Il pensionato resiste con controrocorso. La questione arriva davanti alla Corte di cassazione perché la Cassa censura, tra l’altro, la mancata pronuncia sulla prescrizione quinquennale dei crediti vantati dal ragioniere e il rigetto del motivo relativo alla dedotta legittimità del contributo applicato negli anni 2012-2013.

La Motivazione della Corte

Il Collegio esamina congiuntamente i motivi, per la loro logica connessione. Quanto alla dedotta nullità per motivazione apparente, la Corte ricorda che solo le anomalie che si tramutino in violazione di legge costituzionalmente rilevante possono essere sindacate in sede di legittimità. Rilevano la mancanza assoluta di motivazione, la motivazione apparente, il contrasto irriducibile tra affermazioni inconciliabili e la motivazione perplessa e obiettivamente incomprensibile (Cass. Sez. Un. n. 8053 del 2014; Cass. Sez. Un. n. 22232 del 2016).
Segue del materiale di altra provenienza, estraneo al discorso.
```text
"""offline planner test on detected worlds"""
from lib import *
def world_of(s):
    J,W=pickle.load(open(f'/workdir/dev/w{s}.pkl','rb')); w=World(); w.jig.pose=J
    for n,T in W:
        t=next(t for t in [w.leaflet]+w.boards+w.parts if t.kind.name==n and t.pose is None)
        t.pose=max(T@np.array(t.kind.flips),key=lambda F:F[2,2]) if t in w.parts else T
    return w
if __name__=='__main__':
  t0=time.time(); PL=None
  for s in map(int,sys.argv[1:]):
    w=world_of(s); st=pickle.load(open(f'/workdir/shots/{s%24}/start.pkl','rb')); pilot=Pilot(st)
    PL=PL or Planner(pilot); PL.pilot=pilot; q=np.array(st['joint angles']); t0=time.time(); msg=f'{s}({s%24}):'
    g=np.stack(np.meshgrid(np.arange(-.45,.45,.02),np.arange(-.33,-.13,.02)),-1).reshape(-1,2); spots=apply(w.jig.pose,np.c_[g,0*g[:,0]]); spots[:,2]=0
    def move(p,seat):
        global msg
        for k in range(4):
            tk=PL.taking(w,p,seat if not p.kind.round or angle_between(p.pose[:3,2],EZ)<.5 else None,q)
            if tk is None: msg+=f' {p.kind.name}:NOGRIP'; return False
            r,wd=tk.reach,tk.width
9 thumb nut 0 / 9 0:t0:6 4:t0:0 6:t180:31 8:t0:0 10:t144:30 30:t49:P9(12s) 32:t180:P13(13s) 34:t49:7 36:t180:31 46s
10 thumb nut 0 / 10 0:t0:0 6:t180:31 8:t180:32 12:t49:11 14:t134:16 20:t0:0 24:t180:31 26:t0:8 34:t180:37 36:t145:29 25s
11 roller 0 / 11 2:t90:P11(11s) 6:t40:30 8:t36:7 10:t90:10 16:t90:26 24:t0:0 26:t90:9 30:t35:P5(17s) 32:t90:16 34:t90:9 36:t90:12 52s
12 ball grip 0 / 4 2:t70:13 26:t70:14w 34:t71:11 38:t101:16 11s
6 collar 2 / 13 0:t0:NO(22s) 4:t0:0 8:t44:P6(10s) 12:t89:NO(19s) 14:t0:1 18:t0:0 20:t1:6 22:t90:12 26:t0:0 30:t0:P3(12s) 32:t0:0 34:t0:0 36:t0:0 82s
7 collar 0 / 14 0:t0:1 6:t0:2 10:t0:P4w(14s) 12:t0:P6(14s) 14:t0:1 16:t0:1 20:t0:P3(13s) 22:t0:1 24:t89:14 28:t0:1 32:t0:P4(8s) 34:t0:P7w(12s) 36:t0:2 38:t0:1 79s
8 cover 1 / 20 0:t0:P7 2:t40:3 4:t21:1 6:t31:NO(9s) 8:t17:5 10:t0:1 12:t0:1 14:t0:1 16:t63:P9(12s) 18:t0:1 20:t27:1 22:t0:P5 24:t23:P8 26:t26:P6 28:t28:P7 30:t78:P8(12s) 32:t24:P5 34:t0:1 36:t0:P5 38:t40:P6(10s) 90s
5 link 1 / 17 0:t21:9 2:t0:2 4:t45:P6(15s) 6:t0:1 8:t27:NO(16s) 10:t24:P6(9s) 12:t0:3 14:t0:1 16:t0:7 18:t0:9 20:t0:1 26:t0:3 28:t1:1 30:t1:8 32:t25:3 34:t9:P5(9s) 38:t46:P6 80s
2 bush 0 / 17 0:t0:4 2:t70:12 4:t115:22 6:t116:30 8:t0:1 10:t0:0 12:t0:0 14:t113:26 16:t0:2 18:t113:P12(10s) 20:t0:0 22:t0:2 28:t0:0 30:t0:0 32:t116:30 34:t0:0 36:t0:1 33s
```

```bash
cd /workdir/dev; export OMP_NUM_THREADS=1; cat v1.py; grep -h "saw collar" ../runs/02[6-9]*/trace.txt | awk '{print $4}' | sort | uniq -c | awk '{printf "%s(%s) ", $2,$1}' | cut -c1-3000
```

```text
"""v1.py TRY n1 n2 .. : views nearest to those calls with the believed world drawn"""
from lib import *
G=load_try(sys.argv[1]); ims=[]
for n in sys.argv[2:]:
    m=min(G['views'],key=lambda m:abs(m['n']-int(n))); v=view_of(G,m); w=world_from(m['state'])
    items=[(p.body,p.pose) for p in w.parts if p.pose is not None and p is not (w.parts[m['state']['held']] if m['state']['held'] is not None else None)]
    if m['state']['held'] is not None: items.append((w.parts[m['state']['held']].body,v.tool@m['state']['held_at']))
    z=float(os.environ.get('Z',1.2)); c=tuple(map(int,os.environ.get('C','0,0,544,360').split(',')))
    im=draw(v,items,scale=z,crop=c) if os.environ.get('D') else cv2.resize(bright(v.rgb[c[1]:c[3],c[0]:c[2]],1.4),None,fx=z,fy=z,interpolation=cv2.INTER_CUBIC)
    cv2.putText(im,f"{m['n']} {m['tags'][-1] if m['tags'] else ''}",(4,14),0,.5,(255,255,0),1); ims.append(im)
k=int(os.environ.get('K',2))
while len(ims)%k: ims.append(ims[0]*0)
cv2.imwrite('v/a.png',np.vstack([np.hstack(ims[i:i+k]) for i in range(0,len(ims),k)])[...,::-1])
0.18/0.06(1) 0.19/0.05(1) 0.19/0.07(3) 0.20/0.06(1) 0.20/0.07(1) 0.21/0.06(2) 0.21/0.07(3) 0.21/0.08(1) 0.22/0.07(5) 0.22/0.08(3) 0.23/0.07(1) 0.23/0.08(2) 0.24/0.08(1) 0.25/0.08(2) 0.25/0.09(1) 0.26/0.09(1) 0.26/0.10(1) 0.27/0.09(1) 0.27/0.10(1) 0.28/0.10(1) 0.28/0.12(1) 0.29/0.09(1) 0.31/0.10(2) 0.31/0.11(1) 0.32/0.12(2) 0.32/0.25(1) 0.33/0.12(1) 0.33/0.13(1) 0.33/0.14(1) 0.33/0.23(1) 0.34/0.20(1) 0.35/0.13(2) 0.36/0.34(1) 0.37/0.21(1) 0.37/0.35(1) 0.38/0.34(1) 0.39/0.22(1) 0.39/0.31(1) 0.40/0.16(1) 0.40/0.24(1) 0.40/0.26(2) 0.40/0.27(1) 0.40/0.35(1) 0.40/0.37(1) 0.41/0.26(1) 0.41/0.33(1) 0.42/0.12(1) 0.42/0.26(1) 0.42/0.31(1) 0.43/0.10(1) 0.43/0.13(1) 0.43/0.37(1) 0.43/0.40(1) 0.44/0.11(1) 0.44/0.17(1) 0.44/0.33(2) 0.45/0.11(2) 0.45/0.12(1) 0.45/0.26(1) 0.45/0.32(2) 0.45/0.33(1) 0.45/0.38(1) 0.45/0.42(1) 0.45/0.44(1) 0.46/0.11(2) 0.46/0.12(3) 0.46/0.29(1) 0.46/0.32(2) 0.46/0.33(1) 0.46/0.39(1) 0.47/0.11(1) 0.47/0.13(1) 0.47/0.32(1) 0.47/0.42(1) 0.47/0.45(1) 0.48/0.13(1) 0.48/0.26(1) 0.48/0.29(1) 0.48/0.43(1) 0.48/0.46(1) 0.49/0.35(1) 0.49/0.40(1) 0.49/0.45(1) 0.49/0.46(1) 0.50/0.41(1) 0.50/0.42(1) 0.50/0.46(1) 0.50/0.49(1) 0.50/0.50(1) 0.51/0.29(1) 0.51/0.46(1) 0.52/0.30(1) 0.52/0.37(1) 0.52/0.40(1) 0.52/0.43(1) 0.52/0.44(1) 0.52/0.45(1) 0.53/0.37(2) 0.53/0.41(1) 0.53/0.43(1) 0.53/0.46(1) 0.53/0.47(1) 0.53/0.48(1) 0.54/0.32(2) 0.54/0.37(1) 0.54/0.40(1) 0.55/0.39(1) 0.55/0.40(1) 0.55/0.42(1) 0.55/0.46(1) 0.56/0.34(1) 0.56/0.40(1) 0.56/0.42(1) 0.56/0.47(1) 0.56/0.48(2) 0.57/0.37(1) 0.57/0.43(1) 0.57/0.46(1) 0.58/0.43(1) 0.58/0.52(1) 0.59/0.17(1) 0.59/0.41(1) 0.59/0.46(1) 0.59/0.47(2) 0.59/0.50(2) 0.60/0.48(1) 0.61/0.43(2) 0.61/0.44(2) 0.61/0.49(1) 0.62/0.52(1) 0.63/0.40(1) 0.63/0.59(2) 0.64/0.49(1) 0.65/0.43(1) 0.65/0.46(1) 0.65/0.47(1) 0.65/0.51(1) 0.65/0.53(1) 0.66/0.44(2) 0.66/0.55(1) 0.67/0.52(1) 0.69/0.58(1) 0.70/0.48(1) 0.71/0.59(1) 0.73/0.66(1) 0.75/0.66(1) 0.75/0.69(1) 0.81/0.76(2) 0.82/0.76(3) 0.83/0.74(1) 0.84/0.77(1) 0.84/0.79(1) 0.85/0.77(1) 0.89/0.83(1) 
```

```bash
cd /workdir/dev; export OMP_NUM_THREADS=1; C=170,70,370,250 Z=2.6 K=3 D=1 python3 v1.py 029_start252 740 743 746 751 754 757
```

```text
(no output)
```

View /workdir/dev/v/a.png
Nel caso concreto nessuna di tali ipotesi si ravvisa. I giudici d’appello hanno esposto in modo perspicuo le ragioni del dictum e il fondamento logico della decisione non risulta minato da contraddizioni insanabili. Decisiva conferma si trae dal fatto che il ricorrente abbia potuto indirizzare censure specifiche contro l’iter logico seguito.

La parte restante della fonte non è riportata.